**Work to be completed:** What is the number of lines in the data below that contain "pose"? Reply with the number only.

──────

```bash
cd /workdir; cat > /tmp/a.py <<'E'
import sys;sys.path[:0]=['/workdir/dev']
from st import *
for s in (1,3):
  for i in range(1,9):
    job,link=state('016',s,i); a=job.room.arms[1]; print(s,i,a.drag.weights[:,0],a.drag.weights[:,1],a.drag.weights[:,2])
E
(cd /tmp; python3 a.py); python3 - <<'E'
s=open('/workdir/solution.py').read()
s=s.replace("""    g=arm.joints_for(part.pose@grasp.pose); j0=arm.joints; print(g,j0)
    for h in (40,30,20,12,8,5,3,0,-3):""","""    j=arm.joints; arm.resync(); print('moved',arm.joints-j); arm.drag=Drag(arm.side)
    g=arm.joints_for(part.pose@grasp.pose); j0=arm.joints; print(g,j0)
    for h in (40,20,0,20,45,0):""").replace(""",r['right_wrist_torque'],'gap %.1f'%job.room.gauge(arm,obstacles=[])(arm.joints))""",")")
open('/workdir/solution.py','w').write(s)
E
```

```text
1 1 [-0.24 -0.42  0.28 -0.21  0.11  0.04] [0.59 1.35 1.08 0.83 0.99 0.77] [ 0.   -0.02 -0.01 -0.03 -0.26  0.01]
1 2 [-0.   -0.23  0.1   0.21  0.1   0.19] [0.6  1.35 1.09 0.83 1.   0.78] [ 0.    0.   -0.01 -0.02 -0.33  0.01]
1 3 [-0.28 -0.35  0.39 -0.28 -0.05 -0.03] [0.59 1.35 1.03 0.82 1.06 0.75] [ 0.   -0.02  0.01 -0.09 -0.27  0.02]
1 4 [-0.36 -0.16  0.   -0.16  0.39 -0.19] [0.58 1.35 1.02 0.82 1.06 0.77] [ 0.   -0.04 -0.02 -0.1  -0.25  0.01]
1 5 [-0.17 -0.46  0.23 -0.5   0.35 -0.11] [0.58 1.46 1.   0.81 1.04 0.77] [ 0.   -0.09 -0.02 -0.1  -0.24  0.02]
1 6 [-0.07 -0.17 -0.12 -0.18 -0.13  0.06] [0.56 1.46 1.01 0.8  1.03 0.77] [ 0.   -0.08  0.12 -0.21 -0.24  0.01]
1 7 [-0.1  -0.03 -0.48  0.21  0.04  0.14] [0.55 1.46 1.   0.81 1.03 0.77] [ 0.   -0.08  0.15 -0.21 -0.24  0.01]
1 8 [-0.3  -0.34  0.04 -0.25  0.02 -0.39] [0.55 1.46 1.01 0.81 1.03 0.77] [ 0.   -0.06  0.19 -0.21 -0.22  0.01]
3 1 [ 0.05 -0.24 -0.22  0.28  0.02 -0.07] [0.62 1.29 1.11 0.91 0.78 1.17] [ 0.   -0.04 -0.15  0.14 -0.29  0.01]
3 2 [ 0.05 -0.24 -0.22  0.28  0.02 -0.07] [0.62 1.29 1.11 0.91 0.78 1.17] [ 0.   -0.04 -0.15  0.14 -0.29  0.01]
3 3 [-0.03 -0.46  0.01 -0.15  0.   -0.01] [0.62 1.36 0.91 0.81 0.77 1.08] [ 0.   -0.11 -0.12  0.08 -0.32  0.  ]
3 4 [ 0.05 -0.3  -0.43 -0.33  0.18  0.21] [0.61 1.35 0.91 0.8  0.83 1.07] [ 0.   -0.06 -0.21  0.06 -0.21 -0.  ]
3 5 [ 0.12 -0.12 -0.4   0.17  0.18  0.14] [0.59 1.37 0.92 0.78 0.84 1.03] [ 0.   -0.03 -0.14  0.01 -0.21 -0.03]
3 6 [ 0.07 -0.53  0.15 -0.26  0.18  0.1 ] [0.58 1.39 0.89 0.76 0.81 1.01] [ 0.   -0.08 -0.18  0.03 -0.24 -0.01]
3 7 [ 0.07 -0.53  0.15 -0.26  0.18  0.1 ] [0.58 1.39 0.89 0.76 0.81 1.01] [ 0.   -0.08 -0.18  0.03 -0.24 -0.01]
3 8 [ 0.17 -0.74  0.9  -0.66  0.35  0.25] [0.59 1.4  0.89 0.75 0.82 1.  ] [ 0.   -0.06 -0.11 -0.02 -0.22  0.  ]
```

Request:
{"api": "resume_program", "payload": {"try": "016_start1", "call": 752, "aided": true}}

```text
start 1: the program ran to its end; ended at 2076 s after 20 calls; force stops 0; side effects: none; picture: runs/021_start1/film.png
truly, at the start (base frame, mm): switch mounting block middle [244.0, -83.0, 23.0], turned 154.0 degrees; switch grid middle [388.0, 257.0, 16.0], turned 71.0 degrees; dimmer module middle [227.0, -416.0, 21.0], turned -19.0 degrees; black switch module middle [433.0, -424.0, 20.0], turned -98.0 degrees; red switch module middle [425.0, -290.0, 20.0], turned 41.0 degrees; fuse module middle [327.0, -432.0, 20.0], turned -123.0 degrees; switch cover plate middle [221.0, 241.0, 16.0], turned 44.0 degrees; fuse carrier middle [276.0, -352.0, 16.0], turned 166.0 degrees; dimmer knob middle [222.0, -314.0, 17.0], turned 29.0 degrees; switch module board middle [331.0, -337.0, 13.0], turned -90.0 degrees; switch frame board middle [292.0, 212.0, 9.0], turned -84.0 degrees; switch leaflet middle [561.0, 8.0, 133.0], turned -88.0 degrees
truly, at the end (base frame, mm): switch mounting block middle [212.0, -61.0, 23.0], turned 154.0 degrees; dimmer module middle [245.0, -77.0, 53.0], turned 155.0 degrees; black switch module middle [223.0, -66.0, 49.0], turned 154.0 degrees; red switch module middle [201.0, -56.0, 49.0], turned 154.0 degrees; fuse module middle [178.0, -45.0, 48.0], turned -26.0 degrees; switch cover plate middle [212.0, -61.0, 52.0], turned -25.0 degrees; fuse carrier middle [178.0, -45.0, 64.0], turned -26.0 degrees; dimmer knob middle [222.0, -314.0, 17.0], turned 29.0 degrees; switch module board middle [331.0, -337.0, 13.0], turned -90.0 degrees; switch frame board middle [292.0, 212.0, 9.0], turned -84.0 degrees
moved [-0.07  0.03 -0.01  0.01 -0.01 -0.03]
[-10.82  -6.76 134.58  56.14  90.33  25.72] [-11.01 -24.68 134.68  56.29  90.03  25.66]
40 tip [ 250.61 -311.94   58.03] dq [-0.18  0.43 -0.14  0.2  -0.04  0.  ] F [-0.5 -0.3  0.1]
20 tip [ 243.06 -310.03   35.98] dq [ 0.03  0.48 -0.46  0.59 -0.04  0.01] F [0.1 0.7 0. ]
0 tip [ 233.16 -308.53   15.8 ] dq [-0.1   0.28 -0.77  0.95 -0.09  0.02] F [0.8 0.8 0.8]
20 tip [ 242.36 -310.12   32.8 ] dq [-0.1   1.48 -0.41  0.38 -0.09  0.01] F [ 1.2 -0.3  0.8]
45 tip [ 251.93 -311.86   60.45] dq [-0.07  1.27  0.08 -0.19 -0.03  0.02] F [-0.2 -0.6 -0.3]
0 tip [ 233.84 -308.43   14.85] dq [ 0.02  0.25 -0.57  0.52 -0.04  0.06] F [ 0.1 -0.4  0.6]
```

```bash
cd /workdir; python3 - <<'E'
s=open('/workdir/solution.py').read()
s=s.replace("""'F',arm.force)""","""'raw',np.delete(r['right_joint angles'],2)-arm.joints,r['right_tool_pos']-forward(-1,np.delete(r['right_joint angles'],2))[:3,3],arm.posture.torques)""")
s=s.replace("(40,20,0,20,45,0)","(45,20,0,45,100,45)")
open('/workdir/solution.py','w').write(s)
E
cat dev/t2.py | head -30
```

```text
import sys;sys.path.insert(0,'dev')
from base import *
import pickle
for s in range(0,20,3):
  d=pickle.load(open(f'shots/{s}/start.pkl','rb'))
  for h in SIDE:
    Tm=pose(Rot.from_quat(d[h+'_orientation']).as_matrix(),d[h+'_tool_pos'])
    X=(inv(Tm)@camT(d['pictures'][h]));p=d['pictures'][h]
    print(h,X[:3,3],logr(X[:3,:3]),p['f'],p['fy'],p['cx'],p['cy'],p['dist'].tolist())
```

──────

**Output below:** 3